Our performance in 2015 demonstrated the fundamental strength of HSBC. Targeted investment, prudent lending and our diversified, universal banking business model helped us achieve revenue growth in difficult conditions, while also reducing risk-weighted assets.
We started to implement the actions that we announced at our Investor Update in June to adapt HSBC to a changed external environment. Completing these plans will refocus the business for stronger, sustainable growth.
On an adjusted basis, we grew revenue over the course of the year. Global Banking and Markets performed strongly. Commercial Banking grew steadily in spite of slower trade. Principal Retail Banking and Wealth Management increased revenue following an excellent Wealth Management performance in the first half. Global Private Banking grew in Asia, but was down overall due to the impact of the continued repositioning of the business.
HSBC is better balanced, better connected and better placed to capitalise on higher-return businesses than it was 12 months ago
We continued to strengthen our compliance procedures and invest for growth, which contributed to higher adjusted operating expenses. Strict cost management had a positive impact in the second half of the year, however. HSBC is now a leaner business than it was in the middle of 2015 and we expect further progress on costs in 2016.
Loan impairment charges remained generally low despite an increase in provisions towards the end of the year. In total, we generated USD11.3 billion of capital in 2015, enabling us to increase the dividend and strengthen our common equity tier 1 ratio.
There is a lot to do to achieve the targets we set out at our Investor Update, but we have made a good start. Reducing risk-weighted assets (‘RWAs’) is vital to achieving a better return for shareholders. In 2015, we took action to reduce RWAs by USD124 billion, nearly half-way towards our target for the end of 2017.

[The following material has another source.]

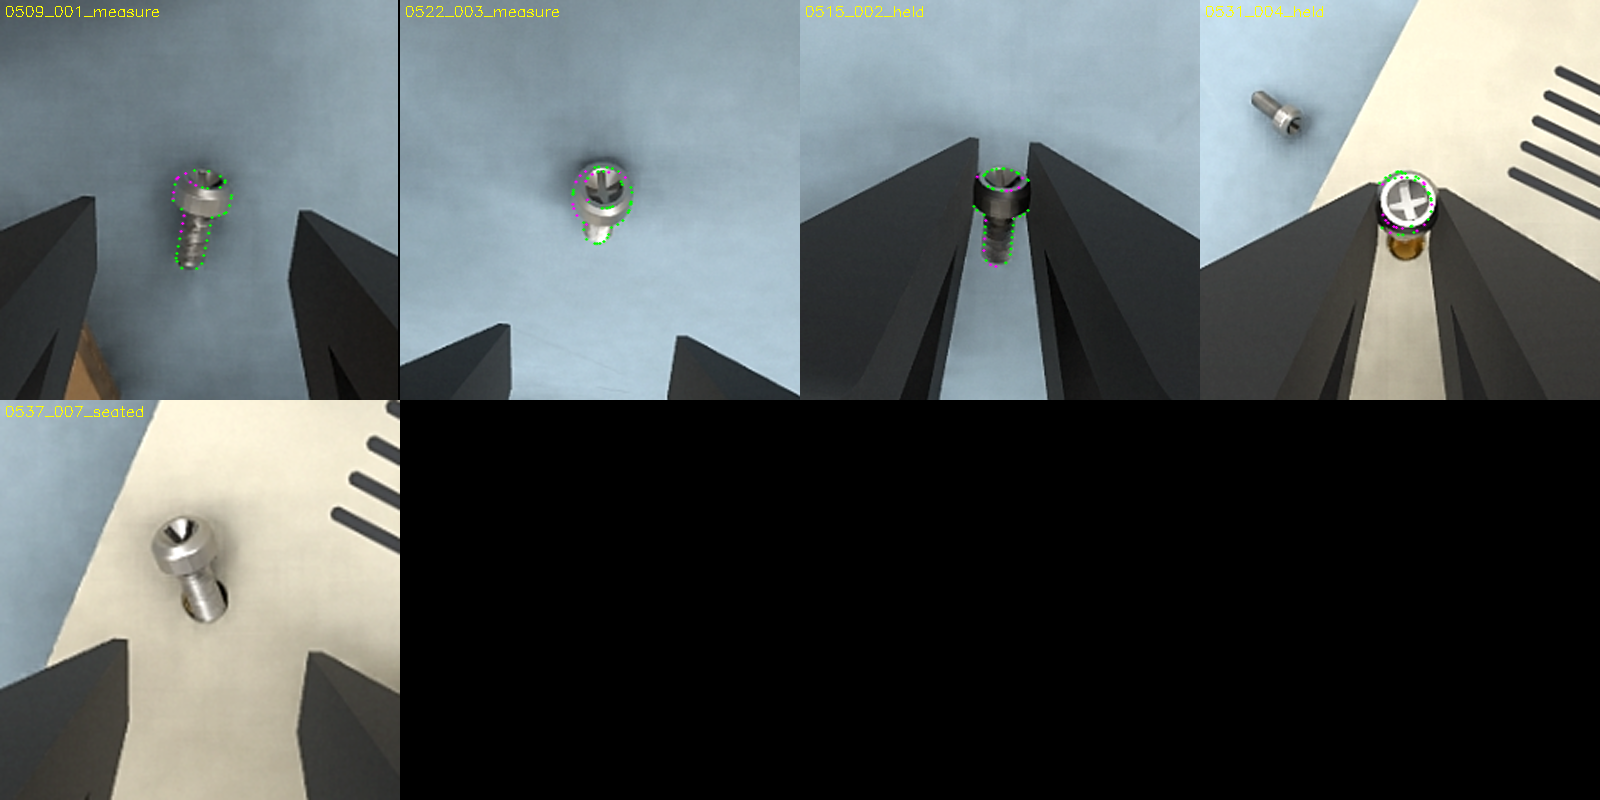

We continued to redevelop our businesses in the US and Mexico. An increase in cross-border business in the North American Free Trade Agreement area helped to generate increased revenue, though we have further work to do to turn these important businesses around.
We are also investing in areas of the business that benefit the most from our unique international network and market-leading strength in Asia. This has helped us to increase market share in Payments and Cash Management, Foreign Exchange and Securities Services and achieve growth in excess of GDP in seven of our eight priority markets in Asia.
In addition, we continued to expand our business in China’s Pearl River Delta and signed an agreement to form the first majority foreign-owned securities company in mainland China. We remain the world’s number one bank for offshore renminbi services.
HSBC is better balanced, better connected and better placed to capitalise on higher-return businesses than it was 12 months ago. We are generating higher income from collaboration between businesses and our operating expenses and capital ratio are trending in the right direction.
The current economic environment is uncertain, but our diversified business model, low earnings volatility and strong capital generation give us strength and resilience that will stand us in good stead.